I M/21 think I fucked up with the one F/20 now im having trouble finding hope for the future or dating again

M/24 girl was F/20. I was dating this girl for around 8 months, we literally clicked on every level, same favorite holiday, both loved the same music love the same type of movies. I was thinking about proposing in the next 2 months or so.

But she is somewhat anti many drugs, at least those that I don't tell him I'm going to do, I'm doing, and I am very accepting of drug use and use a good deal of weed from time to time as well as drink, and occasionally dabble with nicotine, but try not to really, as I've been addicted a few times now. Anyway, when we first started dating, I told her I had been sober from weed and nicotine, and drinking for about a year now. That was a lie about weed for sure, and close for nicotine and alcohol, I still was using weed every now and again. I really tried to put up an effort not to use any weed or alcohol since she was wanting to have both of use be completely sober.

This changed a bit when I turned 21 we agreed I would get drunk for my 21st and that went well, we continued drinking together on occasion but wouldn't let me use any weed or nicotine but I wasn't mad about the nicotine. I was also still using weed behind her back. She had this rule that I had to tell her everytime I wanted to use a drug or else she would get really mad. Then the big event happend during new years break. She went home to her parents for the break and worked while I stayed with a friend me and this friend drank most days over this break I didn't tell her. I also went to a party with some friends from freshman year I thought there was going to be another guy over too but that was not the case. So me and my girl friends from freshman year had a party where we drank and smoked and celebrated new years I slept over at the one girls house that was throwing the party on a seperate matress thrown in the basement all the girls stayed in her room sleep over style nothing happed infedelity wise.

Anyway she didn't find out about it for a good bit that we smoked at the party and that I lied about how much I drank I was very much shit faced but I promised to only drink 5 drinks but probably had at least 12. She found out about the smoking and drinking be cause I kept a shopping list of all the items I was going to bring to the party and it included weed which mad her the maddesst she was also mad about me staying over with only girls but I don't think she thinks I cheated at all since they are good friend she hasn't met them but I am not really able to cheat and I think she can sense/knows that.

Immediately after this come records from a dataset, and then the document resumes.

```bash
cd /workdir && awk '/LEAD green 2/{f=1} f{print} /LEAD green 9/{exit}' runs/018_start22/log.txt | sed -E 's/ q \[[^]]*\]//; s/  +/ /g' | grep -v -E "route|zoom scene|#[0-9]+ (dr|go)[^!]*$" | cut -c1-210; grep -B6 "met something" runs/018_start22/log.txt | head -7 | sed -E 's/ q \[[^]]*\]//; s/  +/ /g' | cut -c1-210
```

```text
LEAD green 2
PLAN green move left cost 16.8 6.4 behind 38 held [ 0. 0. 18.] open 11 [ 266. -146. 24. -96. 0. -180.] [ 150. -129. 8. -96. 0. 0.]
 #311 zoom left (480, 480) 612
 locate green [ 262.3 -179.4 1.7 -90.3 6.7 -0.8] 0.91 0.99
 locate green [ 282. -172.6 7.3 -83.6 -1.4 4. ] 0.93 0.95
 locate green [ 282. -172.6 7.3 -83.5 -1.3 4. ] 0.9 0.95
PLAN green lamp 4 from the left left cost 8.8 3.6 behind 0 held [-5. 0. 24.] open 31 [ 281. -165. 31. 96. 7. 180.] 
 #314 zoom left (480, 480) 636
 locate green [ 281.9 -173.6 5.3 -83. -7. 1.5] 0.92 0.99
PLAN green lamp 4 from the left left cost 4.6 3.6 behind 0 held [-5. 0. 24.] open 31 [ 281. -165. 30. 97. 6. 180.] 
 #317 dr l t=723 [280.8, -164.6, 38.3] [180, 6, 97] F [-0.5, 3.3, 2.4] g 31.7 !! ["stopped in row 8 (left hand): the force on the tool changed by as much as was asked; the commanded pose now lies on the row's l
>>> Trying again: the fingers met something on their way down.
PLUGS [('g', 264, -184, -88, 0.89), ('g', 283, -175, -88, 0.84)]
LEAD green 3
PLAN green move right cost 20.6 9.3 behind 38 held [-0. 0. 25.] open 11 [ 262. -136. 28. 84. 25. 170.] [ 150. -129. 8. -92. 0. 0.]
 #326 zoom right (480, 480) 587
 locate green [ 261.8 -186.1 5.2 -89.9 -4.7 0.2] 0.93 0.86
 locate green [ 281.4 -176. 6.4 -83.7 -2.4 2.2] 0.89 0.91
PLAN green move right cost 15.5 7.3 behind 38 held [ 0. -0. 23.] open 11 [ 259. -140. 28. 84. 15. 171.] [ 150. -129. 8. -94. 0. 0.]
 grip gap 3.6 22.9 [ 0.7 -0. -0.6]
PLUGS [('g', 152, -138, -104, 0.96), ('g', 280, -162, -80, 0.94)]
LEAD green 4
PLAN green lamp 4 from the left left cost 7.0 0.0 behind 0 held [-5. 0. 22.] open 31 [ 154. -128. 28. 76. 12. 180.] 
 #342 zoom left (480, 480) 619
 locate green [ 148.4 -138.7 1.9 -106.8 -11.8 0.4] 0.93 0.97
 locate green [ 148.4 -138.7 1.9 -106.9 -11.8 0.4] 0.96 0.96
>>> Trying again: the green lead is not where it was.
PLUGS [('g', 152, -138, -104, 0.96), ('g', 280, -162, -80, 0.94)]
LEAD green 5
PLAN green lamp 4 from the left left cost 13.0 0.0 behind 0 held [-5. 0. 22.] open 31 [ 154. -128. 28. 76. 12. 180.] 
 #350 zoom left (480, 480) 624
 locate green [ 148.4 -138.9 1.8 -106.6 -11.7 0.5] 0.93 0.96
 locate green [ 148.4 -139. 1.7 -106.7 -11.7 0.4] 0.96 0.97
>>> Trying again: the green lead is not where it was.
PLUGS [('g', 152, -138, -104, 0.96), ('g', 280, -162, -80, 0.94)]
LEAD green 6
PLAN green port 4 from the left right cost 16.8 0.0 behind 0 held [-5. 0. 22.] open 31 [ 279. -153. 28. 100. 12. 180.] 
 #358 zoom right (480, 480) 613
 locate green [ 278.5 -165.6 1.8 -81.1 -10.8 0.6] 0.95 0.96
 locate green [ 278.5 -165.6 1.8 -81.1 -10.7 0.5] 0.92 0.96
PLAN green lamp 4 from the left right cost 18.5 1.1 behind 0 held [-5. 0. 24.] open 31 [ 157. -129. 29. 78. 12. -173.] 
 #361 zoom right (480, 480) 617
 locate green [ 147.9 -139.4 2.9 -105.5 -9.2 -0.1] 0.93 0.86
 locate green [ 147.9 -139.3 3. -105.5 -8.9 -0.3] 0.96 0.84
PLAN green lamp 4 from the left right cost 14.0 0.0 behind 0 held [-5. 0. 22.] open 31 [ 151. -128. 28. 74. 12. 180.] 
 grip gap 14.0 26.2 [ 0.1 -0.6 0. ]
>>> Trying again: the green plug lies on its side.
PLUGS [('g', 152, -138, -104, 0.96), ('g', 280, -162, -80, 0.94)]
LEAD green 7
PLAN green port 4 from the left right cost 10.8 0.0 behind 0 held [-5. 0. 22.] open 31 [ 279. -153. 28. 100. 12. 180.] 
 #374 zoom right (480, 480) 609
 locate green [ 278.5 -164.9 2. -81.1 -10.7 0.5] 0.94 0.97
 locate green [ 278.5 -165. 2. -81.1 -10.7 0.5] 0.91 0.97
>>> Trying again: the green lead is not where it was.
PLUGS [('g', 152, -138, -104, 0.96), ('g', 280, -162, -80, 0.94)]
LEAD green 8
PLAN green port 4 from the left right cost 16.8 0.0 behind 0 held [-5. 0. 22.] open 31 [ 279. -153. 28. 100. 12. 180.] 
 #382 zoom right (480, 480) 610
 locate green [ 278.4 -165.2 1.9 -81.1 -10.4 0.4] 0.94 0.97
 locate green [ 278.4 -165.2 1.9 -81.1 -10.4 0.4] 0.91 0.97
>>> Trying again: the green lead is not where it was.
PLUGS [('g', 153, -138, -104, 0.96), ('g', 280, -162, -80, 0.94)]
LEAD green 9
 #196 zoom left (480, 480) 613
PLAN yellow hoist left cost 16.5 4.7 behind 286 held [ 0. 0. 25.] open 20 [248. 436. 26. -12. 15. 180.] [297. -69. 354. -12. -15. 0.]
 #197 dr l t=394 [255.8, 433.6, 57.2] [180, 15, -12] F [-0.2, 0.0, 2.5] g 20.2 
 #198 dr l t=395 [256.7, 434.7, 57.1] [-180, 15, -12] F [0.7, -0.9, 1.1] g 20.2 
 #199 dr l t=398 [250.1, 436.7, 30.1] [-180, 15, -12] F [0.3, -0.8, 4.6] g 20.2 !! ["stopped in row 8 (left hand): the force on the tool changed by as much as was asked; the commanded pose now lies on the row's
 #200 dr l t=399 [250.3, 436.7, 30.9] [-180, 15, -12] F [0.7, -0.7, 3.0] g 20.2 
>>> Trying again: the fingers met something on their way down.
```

Anyway we worked through it and decided to stay together despite me being a lying son of a.

All was going good but then she recieved a diagnosis of POI (Primary Ovarian Insufficency) she went on HRT for estrogen and Progesterone this made her alot more emotional when she first started out and a bit more irratable too. She started talking with her therapist and she said that the therapist said we should break up and she agreed since she doesn't wanna be with a liar and we broke up. I was accepting in the moment cause I know I really did fuck up and cross so many boundaries. I really am having a hard time with this as I really beleived we were soul mates and really loved her. I really didn't think even if she found out about the drinking and smoking and staying over with girls that she would break up with me I was completely honest with her about it all when she found out and yeah.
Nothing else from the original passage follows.